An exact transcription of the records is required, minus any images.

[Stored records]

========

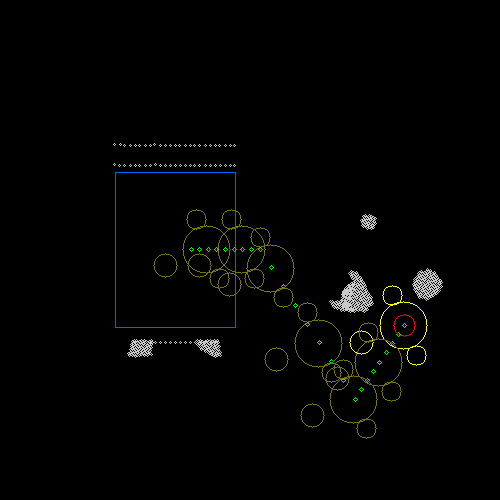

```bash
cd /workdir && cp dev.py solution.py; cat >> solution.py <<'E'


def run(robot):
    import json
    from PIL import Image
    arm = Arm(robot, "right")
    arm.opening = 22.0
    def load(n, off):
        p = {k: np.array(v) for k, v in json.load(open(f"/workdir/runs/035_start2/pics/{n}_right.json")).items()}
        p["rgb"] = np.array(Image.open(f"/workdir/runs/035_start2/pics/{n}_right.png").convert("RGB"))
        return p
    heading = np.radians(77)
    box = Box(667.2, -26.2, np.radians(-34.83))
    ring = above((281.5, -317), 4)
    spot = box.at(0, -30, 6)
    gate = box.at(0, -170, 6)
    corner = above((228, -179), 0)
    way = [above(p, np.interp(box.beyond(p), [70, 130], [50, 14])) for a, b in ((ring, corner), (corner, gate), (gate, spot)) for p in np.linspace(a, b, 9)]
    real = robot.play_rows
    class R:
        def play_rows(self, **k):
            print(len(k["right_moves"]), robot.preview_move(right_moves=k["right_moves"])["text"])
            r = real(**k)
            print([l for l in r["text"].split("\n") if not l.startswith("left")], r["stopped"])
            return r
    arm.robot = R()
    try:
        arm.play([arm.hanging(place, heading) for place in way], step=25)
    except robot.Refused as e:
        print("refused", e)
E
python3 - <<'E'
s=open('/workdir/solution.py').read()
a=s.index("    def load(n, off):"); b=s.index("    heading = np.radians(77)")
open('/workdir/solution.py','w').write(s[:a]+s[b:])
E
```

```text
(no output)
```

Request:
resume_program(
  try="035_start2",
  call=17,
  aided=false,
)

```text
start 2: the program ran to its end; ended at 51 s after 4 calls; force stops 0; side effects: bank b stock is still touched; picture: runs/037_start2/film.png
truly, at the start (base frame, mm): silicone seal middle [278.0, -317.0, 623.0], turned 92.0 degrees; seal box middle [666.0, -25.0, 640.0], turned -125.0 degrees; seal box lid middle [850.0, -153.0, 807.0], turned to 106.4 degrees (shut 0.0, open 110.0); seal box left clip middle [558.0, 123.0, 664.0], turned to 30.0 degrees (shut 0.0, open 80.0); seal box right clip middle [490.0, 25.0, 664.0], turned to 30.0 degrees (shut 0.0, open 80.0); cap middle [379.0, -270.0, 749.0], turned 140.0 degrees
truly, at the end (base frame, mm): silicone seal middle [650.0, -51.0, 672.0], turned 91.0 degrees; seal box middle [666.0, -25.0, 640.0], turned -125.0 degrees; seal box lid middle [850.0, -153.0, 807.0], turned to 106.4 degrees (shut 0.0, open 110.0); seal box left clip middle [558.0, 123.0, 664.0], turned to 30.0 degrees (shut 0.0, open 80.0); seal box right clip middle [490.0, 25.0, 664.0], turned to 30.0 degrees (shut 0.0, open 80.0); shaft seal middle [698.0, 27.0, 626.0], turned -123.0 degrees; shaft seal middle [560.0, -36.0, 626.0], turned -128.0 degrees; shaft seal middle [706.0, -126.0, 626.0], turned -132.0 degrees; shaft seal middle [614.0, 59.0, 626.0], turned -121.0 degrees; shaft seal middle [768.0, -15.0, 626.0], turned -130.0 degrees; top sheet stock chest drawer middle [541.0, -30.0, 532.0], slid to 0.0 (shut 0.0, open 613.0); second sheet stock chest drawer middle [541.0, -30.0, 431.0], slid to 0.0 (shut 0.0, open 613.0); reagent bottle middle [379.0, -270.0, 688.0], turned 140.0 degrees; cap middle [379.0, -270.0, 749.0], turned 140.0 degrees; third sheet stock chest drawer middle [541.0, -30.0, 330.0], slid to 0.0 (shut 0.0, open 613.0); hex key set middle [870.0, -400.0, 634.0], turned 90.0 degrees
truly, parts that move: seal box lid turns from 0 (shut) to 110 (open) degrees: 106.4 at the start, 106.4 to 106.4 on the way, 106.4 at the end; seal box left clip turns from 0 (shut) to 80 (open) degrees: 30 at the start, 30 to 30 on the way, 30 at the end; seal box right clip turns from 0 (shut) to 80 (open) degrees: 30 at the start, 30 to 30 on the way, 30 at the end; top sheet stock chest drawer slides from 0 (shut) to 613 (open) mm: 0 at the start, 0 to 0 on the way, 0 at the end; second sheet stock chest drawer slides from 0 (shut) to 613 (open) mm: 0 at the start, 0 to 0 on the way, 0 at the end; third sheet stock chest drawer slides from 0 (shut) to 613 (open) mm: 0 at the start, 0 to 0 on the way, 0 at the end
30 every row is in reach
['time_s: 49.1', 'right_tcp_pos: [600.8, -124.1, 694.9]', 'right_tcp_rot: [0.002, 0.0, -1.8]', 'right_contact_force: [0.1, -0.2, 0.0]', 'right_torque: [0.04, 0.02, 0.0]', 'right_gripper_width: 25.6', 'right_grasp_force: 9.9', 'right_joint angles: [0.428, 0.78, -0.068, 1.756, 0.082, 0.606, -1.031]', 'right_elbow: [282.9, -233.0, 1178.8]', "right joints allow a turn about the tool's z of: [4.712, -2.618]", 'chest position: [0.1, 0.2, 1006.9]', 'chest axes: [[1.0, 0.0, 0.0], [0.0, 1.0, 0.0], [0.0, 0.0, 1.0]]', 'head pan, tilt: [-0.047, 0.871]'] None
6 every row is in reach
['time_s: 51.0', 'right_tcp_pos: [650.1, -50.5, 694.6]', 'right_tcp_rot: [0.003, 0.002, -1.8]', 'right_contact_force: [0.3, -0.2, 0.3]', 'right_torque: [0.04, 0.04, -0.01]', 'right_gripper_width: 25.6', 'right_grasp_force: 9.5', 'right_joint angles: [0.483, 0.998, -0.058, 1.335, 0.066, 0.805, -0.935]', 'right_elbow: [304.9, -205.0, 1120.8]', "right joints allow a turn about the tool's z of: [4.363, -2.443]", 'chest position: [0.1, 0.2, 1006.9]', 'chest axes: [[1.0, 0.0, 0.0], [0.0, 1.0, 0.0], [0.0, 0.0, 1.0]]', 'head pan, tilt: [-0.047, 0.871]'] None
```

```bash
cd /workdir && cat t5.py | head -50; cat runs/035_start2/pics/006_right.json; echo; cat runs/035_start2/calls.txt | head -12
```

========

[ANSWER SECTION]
```bash
cd /workdir && cp dev.py solution.py; cat >> solution.py <<'E'


def run(robot):
    import json
    from PIL import Image
    arm = Arm(robot, "right")
    arm.opening = 22.0
    def load(n, off):
        p = {k: np.array(v) for k, v in json.load(open(f"/workdir/runs/035_start2/pics/{n}_right.json")).items()}
        p["rgb"] = np.array(Image.open(f"/workdir/runs/035_start2/pics/{n}_right.png").convert("RGB"))
        return p
    heading = np.radians(77)
    box = Box(667.2, -26.2, np.radians(-34.83))
    ring = above((281.5, -317), 4)
    spot = box.at(0, -30, 6)
    gate = box.at(0, -170, 6)
    corner = above((228, -179), 0)
    way = [above(p, np.interp(box.beyond(p), [70, 130], [50, 14])) for a, b in ((ring, corner), (corner, gate), (gate, spot)) for p in np.linspace(a, b, 9)]
    real = robot.play_rows
    class R:
        def play_rows(self, **k):
            print(len(k["right_moves"]), robot.preview_move(right_moves=k["right_moves"])["text"])
            r = real(**k)
            print([l for l in r["text"].split("\n") if not l.startswith("left")], r["stopped"])
            return r
    arm.robot = R()
    try:
        arm.play([arm.hanging(place, heading) for place in way], step=25)
    except robot.Refused as e:
        print("refused", e)
E
python3 - <<'E'
s=open('/workdir/solution.py').read()
a=s.index("    def load(n, off):"); b=s.index("    heading = np.radians(77)")
open('/workdir/solution.py','w').write(s[:a]+s[b:])
E
```

```text
(no output)
```

Request:
resume_program(
  try="035_start2",
  call=17,
  aided=false,
)

```text
start 2: the program ran to its end; ended at 51 s after 4 calls; force stops 0; side effects: bank b stock is still touched; picture: runs/037_start2/film.png
truly, at the start (base frame, mm): silicone seal middle [278.0, -317.0, 623.0], turned 92.0 degrees; seal box middle [666.0, -25.0, 640.0], turned -125.0 degrees; seal box lid middle [850.0, -153.0, 807.0], turned to 106.4 degrees (shut 0.0, open 110.0); seal box left clip middle [558.0, 123.0, 664.0], turned to 30.0 degrees (shut 0.0, open 80.0); seal box right clip middle [490.0, 25.0, 664.0], turned to 30.0 degrees (shut 0.0, open 80.0); cap middle [379.0, -270.0, 749.0], turned 140.0 degrees
truly, at the end (base frame, mm): silicone seal middle [650.0, -51.0, 672.0], turned 91.0 degrees; seal box middle [666.0, -25.0, 640.0], turned -125.0 degrees; seal box lid middle [850.0, -153.0, 807.0], turned to 106.4 degrees (shut 0.0, open 110.0); seal box left clip middle [558.0, 123.0, 664.0], turned to 30.0 degrees (shut 0.0, open 80.0); seal box right clip middle [490.0, 25.0, 664.0], turned to 30.0 degrees (shut 0.0, open 80.0); shaft seal middle [698.0, 27.0, 626.0], turned -123.0 degrees; shaft seal middle [560.0, -36.0, 626.0], turned -128.0 degrees; shaft seal middle [706.0, -126.0, 626.0], turned -132.0 degrees; shaft seal middle [614.0, 59.0, 626.0], turned -121.0 degrees; shaft seal middle [768.0, -15.0, 626.0], turned -130.0 degrees; top sheet stock chest drawer middle [541.0, -30.0, 532.0], slid to 0.0 (shut 0.0, open 613.0); second sheet stock chest drawer middle [541.0, -30.0, 431.0], slid to 0.0 (shut 0.0, open 613.0); reagent bottle middle [379.0, -270.0, 688.0], turned 140.0 degrees; cap middle [379.0, -270.0, 749.0], turned 140.0 degrees; third sheet stock chest drawer middle [541.0, -30.0, 330.0], slid to 0.0 (shut 0.0, open 613.0); hex key set middle [870.0, -400.0, 634.0], turned 90.0 degrees
truly, parts that move: seal box lid turns from 0 (shut) to 110 (open) degrees: 106.4 at the start, 106.4 to 106.4 on the way, 106.4 at the end; seal box left clip turns from 0 (shut) to 80 (open) degrees: 30 at the start, 30 to 30 on the way, 30 at the end; seal box right clip turns from 0 (shut) to 80 (open) degrees: 30 at the start, 30 to 30 on the way, 30 at the end; top sheet stock chest drawer slides from 0 (shut) to 613 (open) mm: 0 at the start, 0 to 0 on the way, 0 at the end; second sheet stock chest drawer slides from 0 (shut) to 613 (open) mm: 0 at the start, 0 to 0 on the way, 0 at the end; third sheet stock chest drawer slides from 0 (shut) to 613 (open) mm: 0 at the start, 0 to 0 on the way, 0 at the end
30 every row is in reach
['time_s: 49.1', 'right_tcp_pos: [600.8, -124.1, 694.9]', 'right_tcp_rot: [0.002, 0.0, -1.8]', 'right_contact_force: [0.1, -0.2, 0.0]', 'right_torque: [0.04, 0.02, 0.0]', 'right_gripper_width: 25.6', 'right_grasp_force: 9.9', 'right_joint angles: [0.428, 0.78, -0.068, 1.756, 0.082, 0.606, -1.031]', 'right_elbow: [282.9, -233.0, 1178.8]', "right joints allow a turn about the tool's z of: [4.712, -2.618]", 'chest position: [0.1, 0.2, 1006.9]', 'chest axes: [[1.0, 0.0, 0.0], [0.0, 1.0, 0.0], [0.0, 0.0, 1.0]]', 'head pan, tilt: [-0.047, 0.871]'] None
6 every row is in reach
['time_s: 51.0', 'right_tcp_pos: [650.1, -50.5, 694.6]', 'right_tcp_rot: [0.003, 0.002, -1.8]', 'right_contact_force: [0.3, -0.2, 0.3]', 'right_torque: [0.04, 0.04, -0.01]', 'right_gripper_width: 25.6', 'right_grasp_force: 9.5', 'right_joint angles: [0.483, 0.998, -0.058, 1.335, 0.066, 0.805, -0.935]', 'right_elbow: [304.9, -205.0, 1120.8]', "right joints allow a turn about the tool's z of: [4.363, -2.443]", 'chest position: [0.1, 0.2, 1006.9]', 'chest axes: [[1.0, 0.0, 0.0], [0.0, 1.0, 0.0], [0.0, 0.0, 1.0]]', 'head pan, tilt: [-0.047, 0.871]'] None
```

```bash
cd /workdir && cat t5.py | head -50; cat runs/035_start2/pics/006_right.json; echo; cat runs/035_start2/calls.txt | head -12
```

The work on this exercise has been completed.